Dare to solve

Since $x^{2}-x-1$ is a factor of the first polynomial $px^{17}+qx^{16}+1$ it means that the roots of the first equation are also the roots of the second polynomial.We can solve the first equation by quadratic formula to find :

$x_{1}= \dfrac{1 + \sqrt{5}}{2} =a , x_{2} = \dfrac{1 - \sqrt{5}}{2} = b$

$f(x) = zx^{20} + yx^{19} + 1$

$f(a) = za^{20} + ya^{19} + 1$

$f(b) = zb^{20} + yb^{19} + 1$

Both are linear equations , thus applying cross multiplication method

$\dfrac{z}{a^{19} - b^{19}} = \dfrac{y}{b^{20} - a^{20}} = \dfrac{1}{a^{20}b^{19} - b^{20}a^{19}}$

$\dfrac{y}{a^{20} - b^{20}} = \dfrac{1}{a^{19}b^{19}(a - b)}$

Now,

$\dfrac{1 + \sqrt{5}}{2} \times \dfrac{1 - \sqrt{5}}{2} = -1$

$a^{19}b^{19} = -1$

$y = \dfrac{a^{20} - b^{20}}{(a - b)}$

$F_{n}=\dfrac{\varphi^{n}-\psi^{n}}{\varphi-\psi}$ (where $\varphi =a , \psi = b$ )

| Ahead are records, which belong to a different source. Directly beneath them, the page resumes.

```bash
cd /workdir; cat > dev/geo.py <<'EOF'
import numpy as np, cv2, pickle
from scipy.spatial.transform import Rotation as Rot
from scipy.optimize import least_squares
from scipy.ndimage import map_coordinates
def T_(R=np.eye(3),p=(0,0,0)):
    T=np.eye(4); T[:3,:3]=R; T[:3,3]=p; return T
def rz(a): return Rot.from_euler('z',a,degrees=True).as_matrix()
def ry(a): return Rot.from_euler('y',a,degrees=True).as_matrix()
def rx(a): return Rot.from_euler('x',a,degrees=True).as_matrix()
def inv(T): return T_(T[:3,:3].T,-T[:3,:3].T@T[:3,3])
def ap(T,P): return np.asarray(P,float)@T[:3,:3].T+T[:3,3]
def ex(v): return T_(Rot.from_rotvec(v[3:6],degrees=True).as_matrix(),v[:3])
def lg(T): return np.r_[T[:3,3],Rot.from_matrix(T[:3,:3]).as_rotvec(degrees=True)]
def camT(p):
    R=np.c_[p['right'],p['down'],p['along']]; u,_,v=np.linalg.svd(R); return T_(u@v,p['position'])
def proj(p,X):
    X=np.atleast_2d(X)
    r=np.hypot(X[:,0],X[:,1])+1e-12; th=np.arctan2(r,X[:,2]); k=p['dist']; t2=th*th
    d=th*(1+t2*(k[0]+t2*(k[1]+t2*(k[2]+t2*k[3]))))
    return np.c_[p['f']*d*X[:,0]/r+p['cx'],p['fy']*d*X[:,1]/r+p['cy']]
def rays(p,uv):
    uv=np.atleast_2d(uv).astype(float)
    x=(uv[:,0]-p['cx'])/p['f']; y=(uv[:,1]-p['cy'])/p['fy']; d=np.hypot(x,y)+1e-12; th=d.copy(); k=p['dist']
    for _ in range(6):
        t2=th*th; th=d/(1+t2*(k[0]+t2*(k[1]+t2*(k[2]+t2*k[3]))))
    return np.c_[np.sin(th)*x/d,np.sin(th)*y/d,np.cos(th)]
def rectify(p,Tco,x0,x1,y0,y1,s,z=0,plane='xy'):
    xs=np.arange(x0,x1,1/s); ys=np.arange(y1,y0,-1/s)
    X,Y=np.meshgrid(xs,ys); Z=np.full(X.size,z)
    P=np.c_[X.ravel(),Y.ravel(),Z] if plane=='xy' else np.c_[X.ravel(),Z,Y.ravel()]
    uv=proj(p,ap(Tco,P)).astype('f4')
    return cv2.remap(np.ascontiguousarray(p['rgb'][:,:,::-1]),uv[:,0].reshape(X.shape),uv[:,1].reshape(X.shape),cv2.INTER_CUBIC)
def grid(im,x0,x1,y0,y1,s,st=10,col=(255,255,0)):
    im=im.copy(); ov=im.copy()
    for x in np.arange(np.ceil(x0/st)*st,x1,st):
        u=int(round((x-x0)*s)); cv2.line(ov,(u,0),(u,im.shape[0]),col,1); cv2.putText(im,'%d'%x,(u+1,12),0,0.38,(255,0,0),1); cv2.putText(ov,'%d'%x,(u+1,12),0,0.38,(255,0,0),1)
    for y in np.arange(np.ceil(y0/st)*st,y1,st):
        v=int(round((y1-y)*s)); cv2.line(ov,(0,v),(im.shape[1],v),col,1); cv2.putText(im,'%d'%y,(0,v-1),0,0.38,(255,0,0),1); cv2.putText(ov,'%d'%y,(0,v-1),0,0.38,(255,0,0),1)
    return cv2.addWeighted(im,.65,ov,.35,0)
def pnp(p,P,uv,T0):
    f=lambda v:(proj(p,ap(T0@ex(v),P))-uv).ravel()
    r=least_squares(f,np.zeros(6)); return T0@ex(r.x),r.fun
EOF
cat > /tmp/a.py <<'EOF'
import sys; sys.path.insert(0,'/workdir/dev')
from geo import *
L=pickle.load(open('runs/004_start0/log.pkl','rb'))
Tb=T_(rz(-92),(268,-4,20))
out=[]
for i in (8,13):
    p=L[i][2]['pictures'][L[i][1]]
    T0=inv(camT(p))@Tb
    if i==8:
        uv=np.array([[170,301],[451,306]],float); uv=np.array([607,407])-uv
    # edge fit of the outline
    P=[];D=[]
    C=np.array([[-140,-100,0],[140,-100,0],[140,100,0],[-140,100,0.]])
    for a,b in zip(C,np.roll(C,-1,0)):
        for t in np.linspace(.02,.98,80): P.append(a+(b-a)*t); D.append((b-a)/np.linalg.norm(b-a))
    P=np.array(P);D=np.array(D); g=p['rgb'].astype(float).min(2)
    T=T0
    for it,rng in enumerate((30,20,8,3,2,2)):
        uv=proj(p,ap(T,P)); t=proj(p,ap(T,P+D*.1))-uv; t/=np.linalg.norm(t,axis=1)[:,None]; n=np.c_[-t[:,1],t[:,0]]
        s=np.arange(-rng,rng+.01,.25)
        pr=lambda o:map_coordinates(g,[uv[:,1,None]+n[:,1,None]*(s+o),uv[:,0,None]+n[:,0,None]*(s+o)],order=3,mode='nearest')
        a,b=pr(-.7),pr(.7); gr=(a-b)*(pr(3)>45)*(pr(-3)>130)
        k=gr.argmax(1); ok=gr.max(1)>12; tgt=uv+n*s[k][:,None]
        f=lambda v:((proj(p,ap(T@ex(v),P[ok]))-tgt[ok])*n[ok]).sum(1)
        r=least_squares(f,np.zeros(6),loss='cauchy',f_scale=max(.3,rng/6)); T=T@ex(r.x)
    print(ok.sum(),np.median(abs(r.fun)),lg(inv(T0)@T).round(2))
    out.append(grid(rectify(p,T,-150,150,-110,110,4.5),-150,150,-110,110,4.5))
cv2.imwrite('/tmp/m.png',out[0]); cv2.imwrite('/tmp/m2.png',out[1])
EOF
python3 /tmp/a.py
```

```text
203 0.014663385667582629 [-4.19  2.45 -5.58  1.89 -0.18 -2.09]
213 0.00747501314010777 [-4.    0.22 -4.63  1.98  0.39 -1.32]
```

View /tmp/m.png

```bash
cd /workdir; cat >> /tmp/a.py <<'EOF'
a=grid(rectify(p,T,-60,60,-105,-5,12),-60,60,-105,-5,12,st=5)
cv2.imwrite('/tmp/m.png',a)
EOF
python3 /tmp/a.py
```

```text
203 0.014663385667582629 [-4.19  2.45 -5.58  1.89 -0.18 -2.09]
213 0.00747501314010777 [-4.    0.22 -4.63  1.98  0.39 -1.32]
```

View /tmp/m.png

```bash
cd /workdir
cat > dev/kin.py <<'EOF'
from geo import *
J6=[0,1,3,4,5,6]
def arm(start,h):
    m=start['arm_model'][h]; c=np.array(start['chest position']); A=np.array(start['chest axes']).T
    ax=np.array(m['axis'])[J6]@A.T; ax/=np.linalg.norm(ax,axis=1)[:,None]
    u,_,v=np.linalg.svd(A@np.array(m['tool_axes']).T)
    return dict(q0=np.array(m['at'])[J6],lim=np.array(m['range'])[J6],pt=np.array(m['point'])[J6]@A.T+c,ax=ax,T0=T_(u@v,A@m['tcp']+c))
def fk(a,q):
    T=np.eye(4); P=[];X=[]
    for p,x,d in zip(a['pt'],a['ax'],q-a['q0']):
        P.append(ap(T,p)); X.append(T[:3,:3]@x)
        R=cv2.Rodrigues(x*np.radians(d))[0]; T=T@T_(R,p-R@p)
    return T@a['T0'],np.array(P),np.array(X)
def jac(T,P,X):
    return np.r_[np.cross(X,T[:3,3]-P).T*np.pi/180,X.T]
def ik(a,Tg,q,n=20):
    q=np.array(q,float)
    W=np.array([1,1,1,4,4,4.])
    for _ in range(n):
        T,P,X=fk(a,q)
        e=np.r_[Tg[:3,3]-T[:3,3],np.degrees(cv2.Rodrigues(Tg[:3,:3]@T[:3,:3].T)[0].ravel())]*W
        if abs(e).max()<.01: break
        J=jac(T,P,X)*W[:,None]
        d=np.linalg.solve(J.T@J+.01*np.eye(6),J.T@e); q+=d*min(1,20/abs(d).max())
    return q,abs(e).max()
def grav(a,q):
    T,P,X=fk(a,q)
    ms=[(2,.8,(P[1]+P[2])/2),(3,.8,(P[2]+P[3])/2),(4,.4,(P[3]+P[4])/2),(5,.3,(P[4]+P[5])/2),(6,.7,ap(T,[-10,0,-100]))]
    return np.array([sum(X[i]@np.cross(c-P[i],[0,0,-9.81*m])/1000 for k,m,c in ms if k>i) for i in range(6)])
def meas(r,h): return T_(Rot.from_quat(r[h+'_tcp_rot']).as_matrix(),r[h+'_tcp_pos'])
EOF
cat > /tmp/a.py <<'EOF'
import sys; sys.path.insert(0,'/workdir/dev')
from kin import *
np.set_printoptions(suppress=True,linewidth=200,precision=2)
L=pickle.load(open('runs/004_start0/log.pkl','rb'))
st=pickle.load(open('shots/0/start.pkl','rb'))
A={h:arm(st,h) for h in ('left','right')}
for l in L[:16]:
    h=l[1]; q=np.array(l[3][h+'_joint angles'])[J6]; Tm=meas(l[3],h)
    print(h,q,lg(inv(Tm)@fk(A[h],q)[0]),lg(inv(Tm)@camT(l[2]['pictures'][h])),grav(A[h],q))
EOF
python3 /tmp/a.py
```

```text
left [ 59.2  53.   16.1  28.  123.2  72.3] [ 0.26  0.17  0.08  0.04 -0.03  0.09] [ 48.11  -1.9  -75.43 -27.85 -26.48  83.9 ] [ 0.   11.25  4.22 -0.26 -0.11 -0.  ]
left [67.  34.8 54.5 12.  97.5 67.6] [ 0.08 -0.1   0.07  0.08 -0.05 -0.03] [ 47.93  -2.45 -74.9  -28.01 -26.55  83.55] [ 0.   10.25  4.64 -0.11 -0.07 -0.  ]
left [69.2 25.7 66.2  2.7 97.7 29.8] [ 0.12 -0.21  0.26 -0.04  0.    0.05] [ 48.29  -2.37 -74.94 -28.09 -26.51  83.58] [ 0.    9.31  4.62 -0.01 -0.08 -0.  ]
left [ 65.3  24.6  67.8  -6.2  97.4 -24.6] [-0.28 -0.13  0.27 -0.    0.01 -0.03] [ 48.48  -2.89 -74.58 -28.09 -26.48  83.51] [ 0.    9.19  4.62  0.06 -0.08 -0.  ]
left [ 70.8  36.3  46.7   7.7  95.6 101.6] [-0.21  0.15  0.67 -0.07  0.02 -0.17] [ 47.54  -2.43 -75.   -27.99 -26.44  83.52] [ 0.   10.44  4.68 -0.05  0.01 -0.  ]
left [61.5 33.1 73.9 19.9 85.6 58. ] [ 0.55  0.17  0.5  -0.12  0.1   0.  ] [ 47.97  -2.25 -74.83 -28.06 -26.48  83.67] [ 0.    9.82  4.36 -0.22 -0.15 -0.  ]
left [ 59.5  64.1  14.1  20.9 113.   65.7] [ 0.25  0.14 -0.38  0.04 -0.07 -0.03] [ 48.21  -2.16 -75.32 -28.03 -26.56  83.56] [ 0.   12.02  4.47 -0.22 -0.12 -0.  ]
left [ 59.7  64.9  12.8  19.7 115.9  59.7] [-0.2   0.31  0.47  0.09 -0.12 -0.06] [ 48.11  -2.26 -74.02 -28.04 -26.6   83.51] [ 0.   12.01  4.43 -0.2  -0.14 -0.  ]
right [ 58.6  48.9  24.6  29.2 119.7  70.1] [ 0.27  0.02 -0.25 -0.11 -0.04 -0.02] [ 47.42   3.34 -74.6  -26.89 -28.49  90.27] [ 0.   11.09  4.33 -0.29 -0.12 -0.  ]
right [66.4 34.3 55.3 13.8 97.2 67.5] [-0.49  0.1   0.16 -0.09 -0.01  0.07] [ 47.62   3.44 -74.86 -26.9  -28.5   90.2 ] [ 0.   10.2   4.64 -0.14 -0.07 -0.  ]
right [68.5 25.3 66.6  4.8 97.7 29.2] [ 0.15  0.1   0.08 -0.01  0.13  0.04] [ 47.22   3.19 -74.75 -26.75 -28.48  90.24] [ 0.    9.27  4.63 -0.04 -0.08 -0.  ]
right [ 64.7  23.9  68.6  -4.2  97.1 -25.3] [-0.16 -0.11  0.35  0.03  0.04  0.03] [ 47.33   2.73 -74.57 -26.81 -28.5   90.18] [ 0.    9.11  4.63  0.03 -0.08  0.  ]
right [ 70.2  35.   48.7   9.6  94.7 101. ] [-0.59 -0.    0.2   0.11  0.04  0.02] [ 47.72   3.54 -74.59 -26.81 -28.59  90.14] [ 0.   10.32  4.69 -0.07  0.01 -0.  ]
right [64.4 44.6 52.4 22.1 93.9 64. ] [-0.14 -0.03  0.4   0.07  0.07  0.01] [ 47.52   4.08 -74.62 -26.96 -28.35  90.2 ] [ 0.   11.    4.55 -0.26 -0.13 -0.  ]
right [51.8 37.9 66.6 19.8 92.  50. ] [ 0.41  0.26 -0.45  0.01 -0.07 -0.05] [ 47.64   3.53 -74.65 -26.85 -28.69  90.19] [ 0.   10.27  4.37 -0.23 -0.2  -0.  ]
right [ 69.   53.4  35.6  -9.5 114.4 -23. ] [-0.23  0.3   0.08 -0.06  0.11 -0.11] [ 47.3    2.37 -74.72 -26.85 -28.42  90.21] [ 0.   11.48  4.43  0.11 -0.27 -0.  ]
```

$F_{n} = F_{n-1} + F_{n-2}~ ,~~ F_{1}=1 = F_{2}$

Thus we have to find $F_{20} ~ which~is~equal~to~6765$

$\boxed{y = 6765}$

$Fibonacci ~ Series - 1,1,2,3,5,8,13,21,34.....$

How x^2=x+1 then x^20 = 6765x+4181 and x^19 = 4181x+2584. Replacing the espression given found : x(6765z+4181y)+4181z+2584y+1.

We have the zero the expressions " 6765z+4181y" and " 4181z+2584y+1", which brings us y =6765.